1st Curtis Cup Match
- Dates: 21 May 1932
- Venue: Wentworth Golf Club (East Course)
- Location: Virginia Water, Surrey, England
- Captains: Joyce Wethered (Great Britain); Marion Hollins (USA);
| United Kingdom | 31⁄2 | 51⁄2 | United States |
- United States wins the Curtis Cup

= 1932 Curtis Cup =

Golf competition in Virginia Water, Surrey, England

The 1st Curtis Cup Match was played on 21 May 1932 at Wentworth Golf Club in Virginia Water, Surrey, England. The United States won 5 to 3.

The match was played on the East course, measuring about 6,000 yards.
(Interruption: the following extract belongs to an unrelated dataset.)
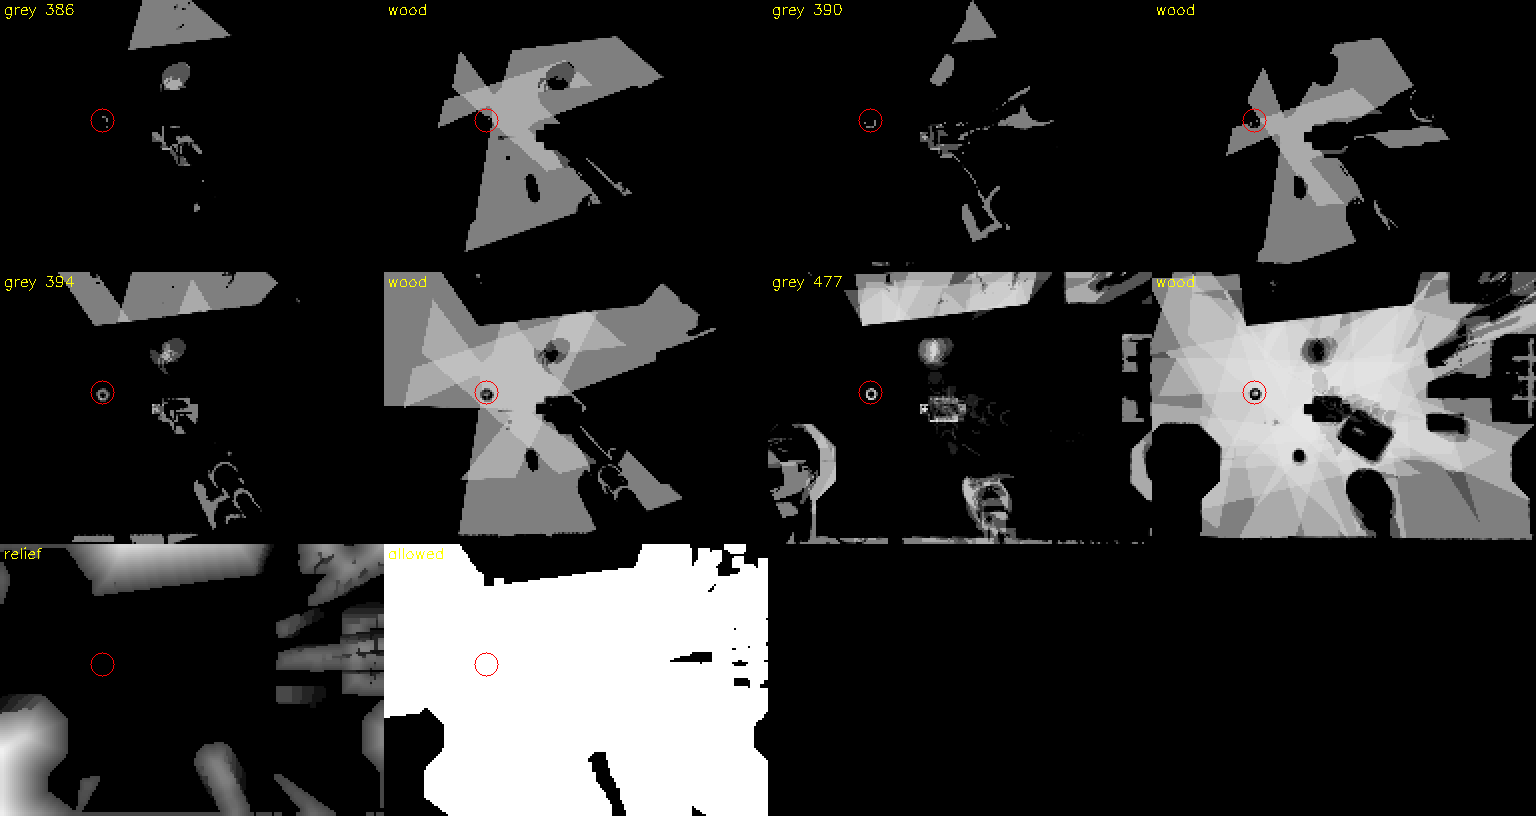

The foursomes began at 10:30 am and the singles at 2 pm. All the match pairings were announced the previous day. Britain used all 8 of their players while the Americans used the same six in both sessions. The United States won all three foursomes matches and, although Britain did better in the afternoon, America won two singles matches and won the contest.

==Format==
The contest was played in a single day, with three foursomes in the morning and six singles matches in the afternoon, a total of 9 points.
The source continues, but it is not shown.